Wednesday, January 13, 2016

Singleton beans with prototype-bean dependencies

When you use singleton-scoped beans with dependencies on prototype beans, be aware that dependencies are resolved at instantiation time. Thus if you dependency-inject a prototype-scoped bean into a singleton-scoped bean, a new prototype bean is instantiated and then dependency-injected into the singleton bean. The prototype instance is the sole instance that is ever supplied to the singleton-scoped bean.
However, suppose you want the singleton-scoped bean to acquire a new instance of the prototype-scoped bean repeatedly at runtime.
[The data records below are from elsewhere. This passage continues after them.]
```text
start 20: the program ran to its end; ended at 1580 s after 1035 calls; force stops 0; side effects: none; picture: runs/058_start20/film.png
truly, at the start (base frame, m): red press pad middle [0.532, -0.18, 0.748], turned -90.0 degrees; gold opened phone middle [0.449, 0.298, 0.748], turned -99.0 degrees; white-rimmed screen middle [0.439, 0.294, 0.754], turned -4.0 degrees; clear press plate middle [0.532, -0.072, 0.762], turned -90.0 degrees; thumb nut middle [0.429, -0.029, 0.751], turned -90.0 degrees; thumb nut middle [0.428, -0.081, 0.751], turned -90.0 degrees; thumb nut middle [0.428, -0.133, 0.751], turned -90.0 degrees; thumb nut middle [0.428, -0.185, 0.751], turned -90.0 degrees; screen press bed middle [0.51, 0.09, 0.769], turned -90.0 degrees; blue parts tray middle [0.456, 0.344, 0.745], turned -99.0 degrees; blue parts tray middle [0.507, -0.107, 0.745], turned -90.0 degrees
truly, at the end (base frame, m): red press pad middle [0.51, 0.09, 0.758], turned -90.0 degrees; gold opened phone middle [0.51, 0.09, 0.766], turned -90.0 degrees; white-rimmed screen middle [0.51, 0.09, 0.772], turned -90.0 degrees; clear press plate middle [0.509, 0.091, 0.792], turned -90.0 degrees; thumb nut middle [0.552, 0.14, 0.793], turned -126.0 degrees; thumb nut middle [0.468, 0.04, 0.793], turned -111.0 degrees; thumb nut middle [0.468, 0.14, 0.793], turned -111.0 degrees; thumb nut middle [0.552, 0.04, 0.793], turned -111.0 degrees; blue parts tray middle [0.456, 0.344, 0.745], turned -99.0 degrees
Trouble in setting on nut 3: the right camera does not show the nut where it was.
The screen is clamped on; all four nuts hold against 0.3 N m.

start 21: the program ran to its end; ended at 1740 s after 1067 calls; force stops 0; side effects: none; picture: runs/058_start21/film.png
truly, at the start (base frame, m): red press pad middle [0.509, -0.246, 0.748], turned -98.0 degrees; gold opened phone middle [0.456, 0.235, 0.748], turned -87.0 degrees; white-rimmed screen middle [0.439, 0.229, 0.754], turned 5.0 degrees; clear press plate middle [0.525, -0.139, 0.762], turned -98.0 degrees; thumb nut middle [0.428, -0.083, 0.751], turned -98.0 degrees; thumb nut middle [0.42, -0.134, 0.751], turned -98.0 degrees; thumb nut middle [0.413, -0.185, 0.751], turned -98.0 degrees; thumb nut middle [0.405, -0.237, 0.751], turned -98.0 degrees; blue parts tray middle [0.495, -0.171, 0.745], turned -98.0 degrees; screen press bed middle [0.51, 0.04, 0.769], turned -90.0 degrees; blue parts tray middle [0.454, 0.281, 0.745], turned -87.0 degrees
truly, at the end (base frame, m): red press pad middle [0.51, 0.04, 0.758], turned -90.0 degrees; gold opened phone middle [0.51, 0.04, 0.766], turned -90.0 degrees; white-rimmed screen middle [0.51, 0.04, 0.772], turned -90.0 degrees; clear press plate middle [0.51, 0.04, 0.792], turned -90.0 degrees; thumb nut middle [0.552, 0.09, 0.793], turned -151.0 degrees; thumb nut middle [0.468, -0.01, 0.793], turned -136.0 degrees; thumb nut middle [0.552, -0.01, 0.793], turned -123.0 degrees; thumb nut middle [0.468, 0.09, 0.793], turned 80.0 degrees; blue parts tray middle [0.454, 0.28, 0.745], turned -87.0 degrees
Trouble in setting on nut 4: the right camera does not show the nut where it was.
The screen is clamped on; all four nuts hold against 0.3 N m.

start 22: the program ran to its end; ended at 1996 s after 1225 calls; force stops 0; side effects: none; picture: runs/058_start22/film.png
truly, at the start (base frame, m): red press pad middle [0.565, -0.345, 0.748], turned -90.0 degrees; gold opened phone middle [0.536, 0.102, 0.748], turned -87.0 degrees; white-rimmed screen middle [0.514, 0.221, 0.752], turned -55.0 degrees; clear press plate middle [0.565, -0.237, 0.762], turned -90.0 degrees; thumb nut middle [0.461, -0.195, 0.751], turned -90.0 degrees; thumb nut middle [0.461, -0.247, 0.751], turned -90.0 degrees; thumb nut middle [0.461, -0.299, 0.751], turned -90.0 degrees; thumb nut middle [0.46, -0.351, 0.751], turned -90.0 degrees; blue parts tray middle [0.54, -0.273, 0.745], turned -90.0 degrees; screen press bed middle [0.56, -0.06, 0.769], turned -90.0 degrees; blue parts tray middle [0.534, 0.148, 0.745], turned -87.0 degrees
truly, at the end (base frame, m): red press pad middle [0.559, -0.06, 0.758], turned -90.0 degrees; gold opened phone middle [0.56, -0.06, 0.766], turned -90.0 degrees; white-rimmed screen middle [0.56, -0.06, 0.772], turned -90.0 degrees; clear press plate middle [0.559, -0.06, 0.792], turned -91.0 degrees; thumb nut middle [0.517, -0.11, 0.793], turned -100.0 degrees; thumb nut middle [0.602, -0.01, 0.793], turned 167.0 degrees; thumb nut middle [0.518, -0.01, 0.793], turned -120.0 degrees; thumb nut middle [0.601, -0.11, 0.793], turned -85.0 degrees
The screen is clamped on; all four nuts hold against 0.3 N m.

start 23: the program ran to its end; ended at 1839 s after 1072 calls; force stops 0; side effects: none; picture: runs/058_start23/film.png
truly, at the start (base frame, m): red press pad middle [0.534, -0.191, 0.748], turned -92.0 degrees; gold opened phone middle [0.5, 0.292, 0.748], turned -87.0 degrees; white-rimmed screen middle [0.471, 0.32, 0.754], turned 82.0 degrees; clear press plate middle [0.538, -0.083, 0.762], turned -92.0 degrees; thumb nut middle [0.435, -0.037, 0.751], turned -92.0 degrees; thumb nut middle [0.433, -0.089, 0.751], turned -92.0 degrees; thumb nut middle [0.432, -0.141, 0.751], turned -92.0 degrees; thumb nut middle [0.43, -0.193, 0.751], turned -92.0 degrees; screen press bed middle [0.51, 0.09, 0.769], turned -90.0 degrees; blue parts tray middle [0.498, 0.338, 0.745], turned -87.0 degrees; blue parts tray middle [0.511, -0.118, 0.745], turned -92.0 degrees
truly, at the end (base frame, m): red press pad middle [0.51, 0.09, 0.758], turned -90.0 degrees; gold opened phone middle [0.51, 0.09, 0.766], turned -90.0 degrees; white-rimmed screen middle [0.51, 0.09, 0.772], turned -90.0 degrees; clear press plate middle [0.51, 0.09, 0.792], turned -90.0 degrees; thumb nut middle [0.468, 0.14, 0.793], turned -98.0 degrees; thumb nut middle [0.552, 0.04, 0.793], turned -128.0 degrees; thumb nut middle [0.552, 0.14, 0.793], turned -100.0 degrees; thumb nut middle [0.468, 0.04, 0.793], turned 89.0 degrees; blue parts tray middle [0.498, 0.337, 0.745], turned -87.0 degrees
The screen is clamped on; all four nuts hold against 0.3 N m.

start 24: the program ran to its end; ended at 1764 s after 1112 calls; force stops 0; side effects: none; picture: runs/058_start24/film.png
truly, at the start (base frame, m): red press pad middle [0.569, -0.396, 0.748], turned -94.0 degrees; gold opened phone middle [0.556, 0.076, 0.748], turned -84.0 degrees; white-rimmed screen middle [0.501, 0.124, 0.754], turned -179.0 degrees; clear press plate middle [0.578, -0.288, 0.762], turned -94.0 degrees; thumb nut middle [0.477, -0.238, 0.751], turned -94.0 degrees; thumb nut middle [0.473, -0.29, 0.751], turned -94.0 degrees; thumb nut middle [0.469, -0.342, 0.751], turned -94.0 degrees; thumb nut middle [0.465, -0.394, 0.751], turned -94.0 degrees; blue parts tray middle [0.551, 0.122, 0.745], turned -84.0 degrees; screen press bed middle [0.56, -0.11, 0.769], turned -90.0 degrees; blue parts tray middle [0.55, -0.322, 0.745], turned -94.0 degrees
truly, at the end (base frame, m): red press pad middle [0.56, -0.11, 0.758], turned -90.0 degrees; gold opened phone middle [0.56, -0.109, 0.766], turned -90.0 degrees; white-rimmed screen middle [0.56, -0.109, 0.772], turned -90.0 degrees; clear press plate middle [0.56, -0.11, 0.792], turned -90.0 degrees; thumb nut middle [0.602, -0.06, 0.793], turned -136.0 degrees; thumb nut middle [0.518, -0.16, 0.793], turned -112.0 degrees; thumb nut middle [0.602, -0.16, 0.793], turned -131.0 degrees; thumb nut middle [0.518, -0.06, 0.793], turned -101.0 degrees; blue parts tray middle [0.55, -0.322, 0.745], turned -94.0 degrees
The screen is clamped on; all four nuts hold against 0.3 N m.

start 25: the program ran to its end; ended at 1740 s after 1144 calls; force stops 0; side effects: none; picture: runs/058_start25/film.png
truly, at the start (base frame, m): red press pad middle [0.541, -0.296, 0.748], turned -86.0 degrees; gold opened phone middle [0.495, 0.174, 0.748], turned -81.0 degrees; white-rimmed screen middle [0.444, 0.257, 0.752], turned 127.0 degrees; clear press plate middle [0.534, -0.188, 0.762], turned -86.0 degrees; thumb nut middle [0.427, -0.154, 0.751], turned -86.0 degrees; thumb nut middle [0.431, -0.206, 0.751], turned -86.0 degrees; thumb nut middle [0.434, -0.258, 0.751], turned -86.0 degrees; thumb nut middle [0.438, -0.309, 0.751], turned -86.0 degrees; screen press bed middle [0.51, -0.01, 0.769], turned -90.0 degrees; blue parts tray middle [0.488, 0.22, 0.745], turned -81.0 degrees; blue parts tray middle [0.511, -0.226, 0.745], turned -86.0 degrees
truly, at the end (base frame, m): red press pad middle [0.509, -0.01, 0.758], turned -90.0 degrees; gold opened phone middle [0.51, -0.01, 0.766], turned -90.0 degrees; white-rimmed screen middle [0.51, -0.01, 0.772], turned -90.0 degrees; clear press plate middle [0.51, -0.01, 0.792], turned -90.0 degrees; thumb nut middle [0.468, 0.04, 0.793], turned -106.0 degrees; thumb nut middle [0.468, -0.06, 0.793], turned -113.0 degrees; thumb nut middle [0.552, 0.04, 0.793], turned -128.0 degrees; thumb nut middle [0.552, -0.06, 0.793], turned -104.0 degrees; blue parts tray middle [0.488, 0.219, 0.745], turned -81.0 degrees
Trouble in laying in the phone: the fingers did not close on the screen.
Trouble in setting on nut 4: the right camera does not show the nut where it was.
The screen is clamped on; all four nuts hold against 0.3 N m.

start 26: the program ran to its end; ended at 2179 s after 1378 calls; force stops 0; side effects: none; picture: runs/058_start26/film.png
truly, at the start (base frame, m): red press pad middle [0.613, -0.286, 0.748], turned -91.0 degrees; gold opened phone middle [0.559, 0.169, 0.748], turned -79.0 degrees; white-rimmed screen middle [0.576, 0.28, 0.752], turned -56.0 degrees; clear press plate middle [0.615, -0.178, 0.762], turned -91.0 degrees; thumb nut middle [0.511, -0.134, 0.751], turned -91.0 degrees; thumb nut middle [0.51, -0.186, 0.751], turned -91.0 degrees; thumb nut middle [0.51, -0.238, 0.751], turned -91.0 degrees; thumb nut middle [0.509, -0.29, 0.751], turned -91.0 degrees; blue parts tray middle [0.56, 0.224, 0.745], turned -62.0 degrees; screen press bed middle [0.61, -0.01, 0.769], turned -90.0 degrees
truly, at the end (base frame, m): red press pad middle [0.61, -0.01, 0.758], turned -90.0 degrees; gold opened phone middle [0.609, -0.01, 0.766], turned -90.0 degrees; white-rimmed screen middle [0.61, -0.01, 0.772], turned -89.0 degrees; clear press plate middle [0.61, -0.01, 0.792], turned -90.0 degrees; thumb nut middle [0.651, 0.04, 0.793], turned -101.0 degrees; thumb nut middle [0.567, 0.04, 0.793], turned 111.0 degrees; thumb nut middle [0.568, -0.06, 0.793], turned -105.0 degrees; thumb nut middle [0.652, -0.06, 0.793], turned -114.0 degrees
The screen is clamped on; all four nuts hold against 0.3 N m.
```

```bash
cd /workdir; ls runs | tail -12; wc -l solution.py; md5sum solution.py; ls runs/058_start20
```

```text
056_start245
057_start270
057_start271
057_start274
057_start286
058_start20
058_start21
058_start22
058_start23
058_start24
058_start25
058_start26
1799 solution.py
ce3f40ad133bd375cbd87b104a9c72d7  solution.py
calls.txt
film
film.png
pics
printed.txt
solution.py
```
You cannot dependency-inject a prototype-scoped bean into your singleton bean, because that injection occurs only once, when the Spring container is instantiating the singleton bean and resolving and injecting its dependencies. If you need a new instance of a prototype bean at runtime more than once, see Section 4.4.6, “Method injection”


4.4.6 Method injection

In most application scenarios, most beans in the container are singletons. When a singleton bean needs to collaborate with another singleton bean, or a non-singleton bean needs to collaborate with another non-singleton bean, you typically handle the dependency by defining one bean as a property of the other. A problem arises when the bean lifecycles are different. Suppose singleton bean A needs to use non-singleton (prototype) bean B, perhaps on each method invocation on A. The container only creates the singleton bean A once, and thus only gets one opportunity to set the properties. The container cannot provide bean A with a new instance of bean B every time one is needed.
A solution is to forego some inversion of control. You can make bean A aware of the container by implementing the ApplicationContextAware interface, and by making a getBean("B") call to the container ask for (a typically new) bean B instance every time bean A needs it. The following is an example of this approach:
// a class that uses a stateful Command-style class to perform some processing
package fiona.apple;

// Spring-API imports
import org.springframework.beans.BeansException;
import org.springframework.context.ApplicationContext;
import org.springframework.context.ApplicationContextAware;

public class CommandManager implements ApplicationContextAware {

 private ApplicationContext applicationContext;

 public Object process(Map commandState) {
    // grab a new instance of the appropriate Command
    Command command = createCommand();
    // set the state on the (hopefully brand new) Command instance
    command.setState(commandState);
    return command.execute();
 }

 protected Command createCommand() {
    // notice the Spring API dependency!
    return this.applicationContext.getBean("command", Command.class);
 }

 public void setApplicationContext(ApplicationContext applicationContext)
                                                                  throws BeansException {
    this.applicationContext = applicationContext;
 }
}
The preceding is not desirable, because the business code is aware of and coupled to the Spring Framework. Method Injection, a somewhat advanced feature of the Spring IoC container, allows this use case to be handled in a clean fashion.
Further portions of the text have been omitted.